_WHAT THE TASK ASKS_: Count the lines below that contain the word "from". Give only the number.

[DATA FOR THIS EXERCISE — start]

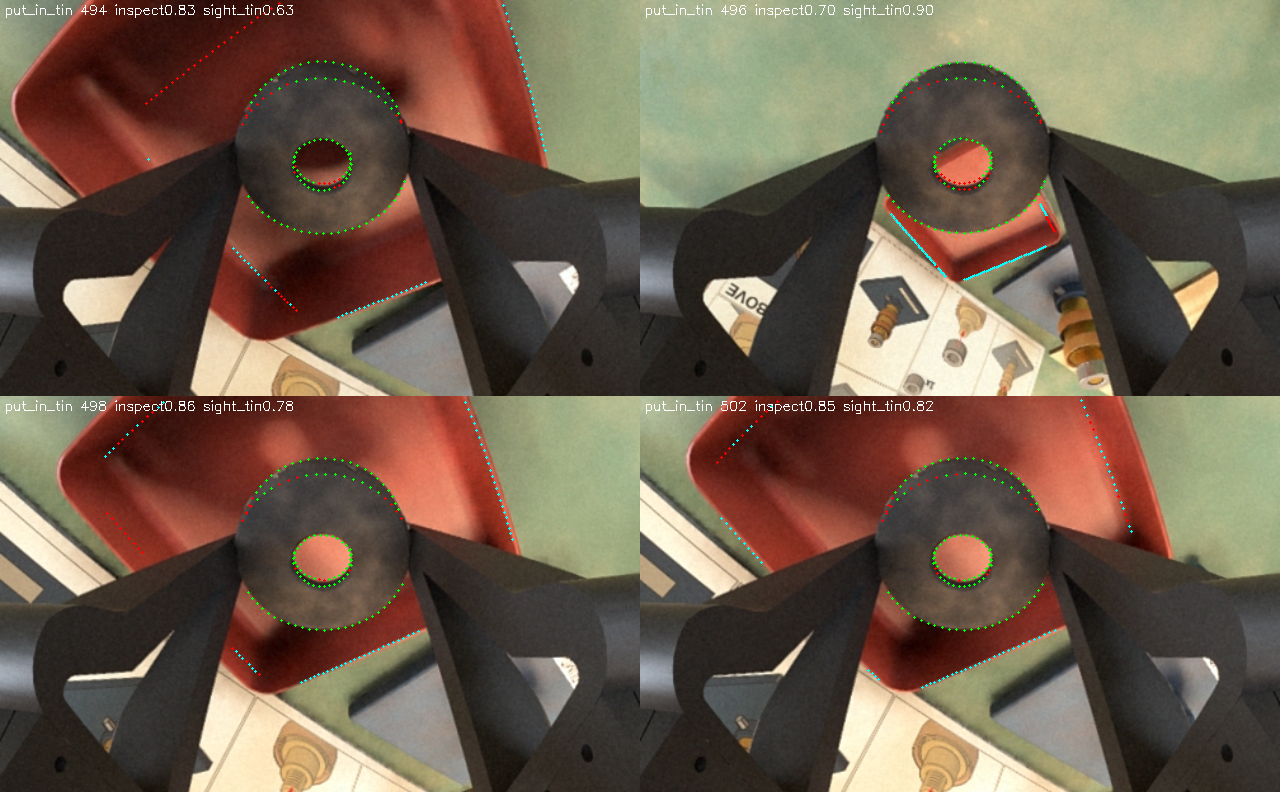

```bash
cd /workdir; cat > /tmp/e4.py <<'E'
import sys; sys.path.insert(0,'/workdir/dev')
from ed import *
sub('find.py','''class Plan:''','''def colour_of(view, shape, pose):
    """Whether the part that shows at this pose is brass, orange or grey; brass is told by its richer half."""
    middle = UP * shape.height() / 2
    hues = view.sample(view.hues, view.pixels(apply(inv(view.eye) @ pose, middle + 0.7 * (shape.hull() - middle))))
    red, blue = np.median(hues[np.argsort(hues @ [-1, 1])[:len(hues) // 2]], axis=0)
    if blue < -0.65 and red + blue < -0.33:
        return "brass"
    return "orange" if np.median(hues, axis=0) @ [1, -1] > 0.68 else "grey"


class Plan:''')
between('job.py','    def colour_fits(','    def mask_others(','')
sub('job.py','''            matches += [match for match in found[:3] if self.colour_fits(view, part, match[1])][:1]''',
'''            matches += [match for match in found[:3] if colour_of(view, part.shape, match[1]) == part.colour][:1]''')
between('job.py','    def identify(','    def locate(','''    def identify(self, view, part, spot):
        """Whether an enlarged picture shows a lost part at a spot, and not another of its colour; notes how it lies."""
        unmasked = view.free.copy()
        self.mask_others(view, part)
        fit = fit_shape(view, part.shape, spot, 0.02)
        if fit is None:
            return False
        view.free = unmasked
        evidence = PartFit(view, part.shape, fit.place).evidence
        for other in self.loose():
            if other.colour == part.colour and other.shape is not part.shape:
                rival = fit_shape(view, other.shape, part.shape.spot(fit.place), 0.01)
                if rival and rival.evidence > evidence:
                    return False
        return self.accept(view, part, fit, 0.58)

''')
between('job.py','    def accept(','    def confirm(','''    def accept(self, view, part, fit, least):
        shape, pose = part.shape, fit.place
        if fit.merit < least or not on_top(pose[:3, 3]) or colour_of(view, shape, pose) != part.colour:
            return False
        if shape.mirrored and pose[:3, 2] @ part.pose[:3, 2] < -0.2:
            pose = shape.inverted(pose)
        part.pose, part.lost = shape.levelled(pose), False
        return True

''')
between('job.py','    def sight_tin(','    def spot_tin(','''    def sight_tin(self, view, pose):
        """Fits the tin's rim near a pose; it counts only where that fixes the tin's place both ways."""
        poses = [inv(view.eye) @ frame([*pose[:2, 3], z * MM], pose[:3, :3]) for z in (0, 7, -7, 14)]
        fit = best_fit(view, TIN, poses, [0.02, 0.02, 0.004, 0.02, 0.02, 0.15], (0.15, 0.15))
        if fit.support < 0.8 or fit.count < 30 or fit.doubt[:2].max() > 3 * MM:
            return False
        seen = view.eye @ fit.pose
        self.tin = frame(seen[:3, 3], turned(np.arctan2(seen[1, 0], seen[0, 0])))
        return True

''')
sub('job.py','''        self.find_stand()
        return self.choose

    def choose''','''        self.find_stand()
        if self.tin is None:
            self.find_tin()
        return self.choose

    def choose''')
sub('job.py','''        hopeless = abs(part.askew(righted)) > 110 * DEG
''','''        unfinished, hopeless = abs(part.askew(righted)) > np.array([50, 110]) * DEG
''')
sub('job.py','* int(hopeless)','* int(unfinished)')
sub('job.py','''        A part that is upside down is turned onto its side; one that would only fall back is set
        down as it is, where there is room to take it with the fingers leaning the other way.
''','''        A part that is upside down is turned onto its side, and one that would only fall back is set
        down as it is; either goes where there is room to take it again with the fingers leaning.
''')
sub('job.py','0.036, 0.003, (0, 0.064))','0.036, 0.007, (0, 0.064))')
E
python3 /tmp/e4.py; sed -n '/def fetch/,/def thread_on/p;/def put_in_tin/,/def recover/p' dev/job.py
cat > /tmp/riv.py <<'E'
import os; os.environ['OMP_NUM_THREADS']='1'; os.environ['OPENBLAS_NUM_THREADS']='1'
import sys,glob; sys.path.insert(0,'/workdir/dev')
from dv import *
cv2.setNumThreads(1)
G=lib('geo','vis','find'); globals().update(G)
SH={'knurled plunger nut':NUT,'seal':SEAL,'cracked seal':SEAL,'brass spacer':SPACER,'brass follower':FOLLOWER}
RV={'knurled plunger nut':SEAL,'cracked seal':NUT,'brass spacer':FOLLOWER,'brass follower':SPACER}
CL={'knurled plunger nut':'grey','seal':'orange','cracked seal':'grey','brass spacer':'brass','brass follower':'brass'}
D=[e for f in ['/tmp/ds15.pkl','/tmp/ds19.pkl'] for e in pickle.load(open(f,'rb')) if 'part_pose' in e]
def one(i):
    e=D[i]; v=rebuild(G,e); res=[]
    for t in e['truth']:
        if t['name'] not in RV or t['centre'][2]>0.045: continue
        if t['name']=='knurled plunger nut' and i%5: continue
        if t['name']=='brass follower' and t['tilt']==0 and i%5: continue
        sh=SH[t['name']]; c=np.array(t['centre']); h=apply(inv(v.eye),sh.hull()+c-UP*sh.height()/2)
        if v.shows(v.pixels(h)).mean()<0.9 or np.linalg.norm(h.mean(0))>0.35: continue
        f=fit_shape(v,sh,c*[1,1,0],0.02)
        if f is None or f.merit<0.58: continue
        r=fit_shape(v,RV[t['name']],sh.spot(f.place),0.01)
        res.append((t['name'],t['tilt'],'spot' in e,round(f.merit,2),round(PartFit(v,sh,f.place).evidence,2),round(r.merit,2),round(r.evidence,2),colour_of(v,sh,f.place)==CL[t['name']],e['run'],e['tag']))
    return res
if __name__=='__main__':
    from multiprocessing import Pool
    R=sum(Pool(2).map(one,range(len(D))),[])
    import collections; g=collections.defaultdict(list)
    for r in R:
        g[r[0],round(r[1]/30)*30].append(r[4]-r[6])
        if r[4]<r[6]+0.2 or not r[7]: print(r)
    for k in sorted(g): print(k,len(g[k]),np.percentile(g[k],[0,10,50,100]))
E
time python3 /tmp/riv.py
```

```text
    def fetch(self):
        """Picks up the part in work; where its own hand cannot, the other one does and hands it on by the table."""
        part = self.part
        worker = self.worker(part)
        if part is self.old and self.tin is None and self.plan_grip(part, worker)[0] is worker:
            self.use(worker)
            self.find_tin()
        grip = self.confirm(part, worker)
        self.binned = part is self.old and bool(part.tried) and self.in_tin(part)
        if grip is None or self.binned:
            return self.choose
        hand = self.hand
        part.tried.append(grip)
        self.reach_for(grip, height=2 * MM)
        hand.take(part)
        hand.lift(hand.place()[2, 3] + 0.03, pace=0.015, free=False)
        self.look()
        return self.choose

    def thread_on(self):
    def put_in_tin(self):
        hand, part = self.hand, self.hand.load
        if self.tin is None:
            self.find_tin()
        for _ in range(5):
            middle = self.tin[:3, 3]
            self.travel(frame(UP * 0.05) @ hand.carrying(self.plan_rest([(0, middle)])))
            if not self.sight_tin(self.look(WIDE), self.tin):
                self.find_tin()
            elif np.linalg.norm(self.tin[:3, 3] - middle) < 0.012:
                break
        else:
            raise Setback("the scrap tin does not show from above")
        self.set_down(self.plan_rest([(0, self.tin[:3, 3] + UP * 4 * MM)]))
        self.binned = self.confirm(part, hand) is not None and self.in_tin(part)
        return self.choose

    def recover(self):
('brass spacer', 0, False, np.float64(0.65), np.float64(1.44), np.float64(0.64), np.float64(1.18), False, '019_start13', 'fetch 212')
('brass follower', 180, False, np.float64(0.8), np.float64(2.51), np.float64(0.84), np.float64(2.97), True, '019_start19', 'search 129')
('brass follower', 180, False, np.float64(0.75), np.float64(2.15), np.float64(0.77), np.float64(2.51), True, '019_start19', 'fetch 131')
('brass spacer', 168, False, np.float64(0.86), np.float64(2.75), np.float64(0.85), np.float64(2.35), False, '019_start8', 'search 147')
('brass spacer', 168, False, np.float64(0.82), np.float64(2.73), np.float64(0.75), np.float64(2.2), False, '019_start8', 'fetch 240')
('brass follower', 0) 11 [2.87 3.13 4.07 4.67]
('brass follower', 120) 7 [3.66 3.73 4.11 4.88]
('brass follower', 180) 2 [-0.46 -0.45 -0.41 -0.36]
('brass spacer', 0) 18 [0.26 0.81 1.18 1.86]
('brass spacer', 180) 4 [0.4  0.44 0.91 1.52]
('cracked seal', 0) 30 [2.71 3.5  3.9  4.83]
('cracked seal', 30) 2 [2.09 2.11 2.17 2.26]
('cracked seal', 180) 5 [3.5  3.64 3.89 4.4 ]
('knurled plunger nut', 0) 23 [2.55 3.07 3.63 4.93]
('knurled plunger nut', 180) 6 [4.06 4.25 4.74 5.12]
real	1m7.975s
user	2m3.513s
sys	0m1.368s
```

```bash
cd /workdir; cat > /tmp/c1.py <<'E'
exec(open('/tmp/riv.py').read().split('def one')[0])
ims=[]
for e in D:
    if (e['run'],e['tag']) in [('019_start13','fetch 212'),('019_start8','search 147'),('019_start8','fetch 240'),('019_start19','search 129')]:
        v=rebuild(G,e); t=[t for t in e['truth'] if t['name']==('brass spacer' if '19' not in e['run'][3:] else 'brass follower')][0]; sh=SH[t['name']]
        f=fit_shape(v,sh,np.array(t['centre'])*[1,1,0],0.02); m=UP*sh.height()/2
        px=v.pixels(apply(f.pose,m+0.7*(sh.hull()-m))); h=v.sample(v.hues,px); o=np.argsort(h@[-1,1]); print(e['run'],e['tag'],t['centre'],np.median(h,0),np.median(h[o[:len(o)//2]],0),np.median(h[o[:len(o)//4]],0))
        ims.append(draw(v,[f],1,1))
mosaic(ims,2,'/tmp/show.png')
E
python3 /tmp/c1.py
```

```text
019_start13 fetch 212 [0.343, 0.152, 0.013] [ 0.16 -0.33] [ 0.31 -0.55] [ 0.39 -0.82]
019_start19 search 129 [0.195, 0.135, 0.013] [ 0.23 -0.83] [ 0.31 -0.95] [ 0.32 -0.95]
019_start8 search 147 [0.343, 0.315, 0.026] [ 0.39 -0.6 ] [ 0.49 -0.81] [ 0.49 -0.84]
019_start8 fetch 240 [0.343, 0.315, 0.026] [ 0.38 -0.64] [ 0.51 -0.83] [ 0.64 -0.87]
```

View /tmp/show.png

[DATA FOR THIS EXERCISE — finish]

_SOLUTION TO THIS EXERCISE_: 4